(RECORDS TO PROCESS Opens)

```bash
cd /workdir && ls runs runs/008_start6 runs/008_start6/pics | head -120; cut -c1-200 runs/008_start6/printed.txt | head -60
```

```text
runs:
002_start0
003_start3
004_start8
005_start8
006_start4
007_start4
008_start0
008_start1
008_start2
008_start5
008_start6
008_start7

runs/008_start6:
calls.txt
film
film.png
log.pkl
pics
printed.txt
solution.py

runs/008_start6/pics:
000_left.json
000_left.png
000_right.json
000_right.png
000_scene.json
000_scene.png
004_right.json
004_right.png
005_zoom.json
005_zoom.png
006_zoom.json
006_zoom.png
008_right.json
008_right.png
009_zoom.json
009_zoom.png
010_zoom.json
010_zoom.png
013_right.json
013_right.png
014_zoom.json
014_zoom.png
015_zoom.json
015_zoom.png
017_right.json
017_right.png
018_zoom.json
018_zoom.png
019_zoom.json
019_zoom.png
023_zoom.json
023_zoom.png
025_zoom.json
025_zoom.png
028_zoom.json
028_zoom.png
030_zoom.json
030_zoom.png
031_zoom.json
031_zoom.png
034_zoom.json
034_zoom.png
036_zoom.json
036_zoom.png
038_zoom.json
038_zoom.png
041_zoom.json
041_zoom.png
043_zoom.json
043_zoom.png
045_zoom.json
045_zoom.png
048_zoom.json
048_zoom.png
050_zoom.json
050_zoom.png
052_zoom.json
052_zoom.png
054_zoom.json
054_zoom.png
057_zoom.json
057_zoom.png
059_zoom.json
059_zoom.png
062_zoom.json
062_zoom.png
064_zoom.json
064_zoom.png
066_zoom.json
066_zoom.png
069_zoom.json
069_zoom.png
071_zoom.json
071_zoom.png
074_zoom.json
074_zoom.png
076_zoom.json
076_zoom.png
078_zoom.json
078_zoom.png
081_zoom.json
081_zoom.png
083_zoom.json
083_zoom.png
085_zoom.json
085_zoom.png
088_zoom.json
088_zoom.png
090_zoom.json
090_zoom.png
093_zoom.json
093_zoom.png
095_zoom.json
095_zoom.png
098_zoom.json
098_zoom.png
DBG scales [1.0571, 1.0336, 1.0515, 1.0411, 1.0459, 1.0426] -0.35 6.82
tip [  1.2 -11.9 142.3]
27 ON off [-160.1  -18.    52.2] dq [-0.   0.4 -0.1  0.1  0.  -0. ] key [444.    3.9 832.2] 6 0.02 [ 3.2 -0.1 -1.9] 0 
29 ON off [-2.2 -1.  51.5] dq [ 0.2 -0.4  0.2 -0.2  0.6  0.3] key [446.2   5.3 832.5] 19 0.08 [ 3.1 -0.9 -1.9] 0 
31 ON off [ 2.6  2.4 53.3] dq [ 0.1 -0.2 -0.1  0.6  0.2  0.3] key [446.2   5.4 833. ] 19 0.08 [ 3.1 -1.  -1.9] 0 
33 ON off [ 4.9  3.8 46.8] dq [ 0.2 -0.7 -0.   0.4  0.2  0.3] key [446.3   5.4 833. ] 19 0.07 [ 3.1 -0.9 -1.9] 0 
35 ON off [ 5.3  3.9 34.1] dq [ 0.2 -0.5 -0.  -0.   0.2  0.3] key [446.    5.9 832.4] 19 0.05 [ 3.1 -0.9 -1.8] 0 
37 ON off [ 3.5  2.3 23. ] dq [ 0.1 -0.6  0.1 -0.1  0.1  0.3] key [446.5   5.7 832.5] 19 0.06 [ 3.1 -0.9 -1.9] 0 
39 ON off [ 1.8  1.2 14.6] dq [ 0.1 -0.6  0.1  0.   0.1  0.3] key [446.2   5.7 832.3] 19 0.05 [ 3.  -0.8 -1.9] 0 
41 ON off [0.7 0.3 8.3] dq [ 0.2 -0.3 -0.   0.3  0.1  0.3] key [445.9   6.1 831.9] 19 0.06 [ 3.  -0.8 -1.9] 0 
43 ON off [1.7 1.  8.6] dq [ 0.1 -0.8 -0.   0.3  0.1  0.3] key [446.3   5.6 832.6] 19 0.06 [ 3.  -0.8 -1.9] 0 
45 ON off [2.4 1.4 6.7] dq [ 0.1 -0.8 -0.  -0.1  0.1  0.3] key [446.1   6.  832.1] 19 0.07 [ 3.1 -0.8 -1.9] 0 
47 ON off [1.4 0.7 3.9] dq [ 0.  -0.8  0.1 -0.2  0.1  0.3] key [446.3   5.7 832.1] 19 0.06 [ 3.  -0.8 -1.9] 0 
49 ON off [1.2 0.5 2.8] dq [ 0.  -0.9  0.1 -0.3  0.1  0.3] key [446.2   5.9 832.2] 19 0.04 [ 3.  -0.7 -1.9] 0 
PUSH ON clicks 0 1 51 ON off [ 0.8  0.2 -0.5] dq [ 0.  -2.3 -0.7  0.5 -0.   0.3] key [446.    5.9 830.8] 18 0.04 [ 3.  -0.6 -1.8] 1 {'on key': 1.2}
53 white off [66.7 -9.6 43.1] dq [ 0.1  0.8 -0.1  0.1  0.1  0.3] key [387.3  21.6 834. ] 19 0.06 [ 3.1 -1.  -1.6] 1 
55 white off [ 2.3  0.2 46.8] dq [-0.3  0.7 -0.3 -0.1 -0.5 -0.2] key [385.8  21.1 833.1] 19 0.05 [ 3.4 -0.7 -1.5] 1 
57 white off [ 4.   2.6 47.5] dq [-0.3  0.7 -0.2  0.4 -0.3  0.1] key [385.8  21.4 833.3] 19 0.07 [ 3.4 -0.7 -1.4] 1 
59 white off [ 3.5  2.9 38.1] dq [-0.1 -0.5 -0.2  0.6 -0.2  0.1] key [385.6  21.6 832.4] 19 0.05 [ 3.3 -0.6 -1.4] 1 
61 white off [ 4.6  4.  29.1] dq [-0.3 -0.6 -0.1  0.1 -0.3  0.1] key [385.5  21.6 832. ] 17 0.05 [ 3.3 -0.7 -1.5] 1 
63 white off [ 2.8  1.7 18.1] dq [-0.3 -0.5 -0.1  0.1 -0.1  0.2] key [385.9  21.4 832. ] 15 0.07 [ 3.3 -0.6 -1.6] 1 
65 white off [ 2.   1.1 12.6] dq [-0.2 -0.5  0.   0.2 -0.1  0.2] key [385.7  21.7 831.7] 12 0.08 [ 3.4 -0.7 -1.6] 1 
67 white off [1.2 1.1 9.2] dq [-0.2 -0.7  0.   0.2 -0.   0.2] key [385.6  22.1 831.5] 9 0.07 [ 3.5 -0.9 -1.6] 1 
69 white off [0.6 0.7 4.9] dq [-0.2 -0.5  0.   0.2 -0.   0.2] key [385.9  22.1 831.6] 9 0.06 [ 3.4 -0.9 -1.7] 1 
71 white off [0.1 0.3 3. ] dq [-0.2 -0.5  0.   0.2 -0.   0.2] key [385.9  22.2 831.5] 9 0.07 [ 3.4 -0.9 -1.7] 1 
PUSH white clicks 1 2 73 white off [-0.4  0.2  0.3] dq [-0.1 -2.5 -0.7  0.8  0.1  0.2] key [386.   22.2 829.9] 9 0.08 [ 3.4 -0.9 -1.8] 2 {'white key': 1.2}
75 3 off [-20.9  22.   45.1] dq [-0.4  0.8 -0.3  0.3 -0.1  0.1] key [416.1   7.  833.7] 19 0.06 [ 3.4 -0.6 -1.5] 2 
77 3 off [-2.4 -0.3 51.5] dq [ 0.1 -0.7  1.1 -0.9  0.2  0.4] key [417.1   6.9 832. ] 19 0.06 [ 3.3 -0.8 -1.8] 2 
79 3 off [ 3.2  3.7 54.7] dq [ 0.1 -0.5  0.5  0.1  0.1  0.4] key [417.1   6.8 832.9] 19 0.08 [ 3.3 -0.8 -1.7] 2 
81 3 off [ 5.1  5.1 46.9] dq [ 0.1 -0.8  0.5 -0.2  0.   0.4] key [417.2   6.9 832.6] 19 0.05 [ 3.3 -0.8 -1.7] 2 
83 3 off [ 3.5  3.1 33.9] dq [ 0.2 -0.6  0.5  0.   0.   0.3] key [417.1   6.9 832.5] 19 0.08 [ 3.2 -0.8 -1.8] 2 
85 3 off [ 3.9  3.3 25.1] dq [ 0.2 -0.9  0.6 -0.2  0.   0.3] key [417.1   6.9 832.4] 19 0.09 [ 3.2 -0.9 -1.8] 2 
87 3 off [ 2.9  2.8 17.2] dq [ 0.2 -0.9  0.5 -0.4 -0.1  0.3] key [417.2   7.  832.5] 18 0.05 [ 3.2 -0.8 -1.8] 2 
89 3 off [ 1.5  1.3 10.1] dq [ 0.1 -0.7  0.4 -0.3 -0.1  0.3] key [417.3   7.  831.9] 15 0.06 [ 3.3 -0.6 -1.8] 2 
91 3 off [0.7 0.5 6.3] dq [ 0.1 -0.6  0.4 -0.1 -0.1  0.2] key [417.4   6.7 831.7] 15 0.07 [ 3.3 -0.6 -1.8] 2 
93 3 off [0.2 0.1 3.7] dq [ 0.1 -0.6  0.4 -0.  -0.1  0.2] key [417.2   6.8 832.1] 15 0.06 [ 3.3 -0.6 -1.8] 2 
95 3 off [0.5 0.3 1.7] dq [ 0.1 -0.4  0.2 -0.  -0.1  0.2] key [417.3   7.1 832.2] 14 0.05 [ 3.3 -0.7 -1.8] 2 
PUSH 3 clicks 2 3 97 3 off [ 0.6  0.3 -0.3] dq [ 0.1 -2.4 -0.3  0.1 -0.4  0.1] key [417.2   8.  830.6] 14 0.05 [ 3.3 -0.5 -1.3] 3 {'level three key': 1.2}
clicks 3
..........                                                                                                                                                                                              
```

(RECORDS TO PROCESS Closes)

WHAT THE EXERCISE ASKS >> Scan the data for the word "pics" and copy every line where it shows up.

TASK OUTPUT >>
cd /workdir && ls runs runs/008_start6 runs/008_start6/pics | head -120; cut -c1-200 runs/008_start6/printed.txt | head -60
pics
runs/008_start6/pics:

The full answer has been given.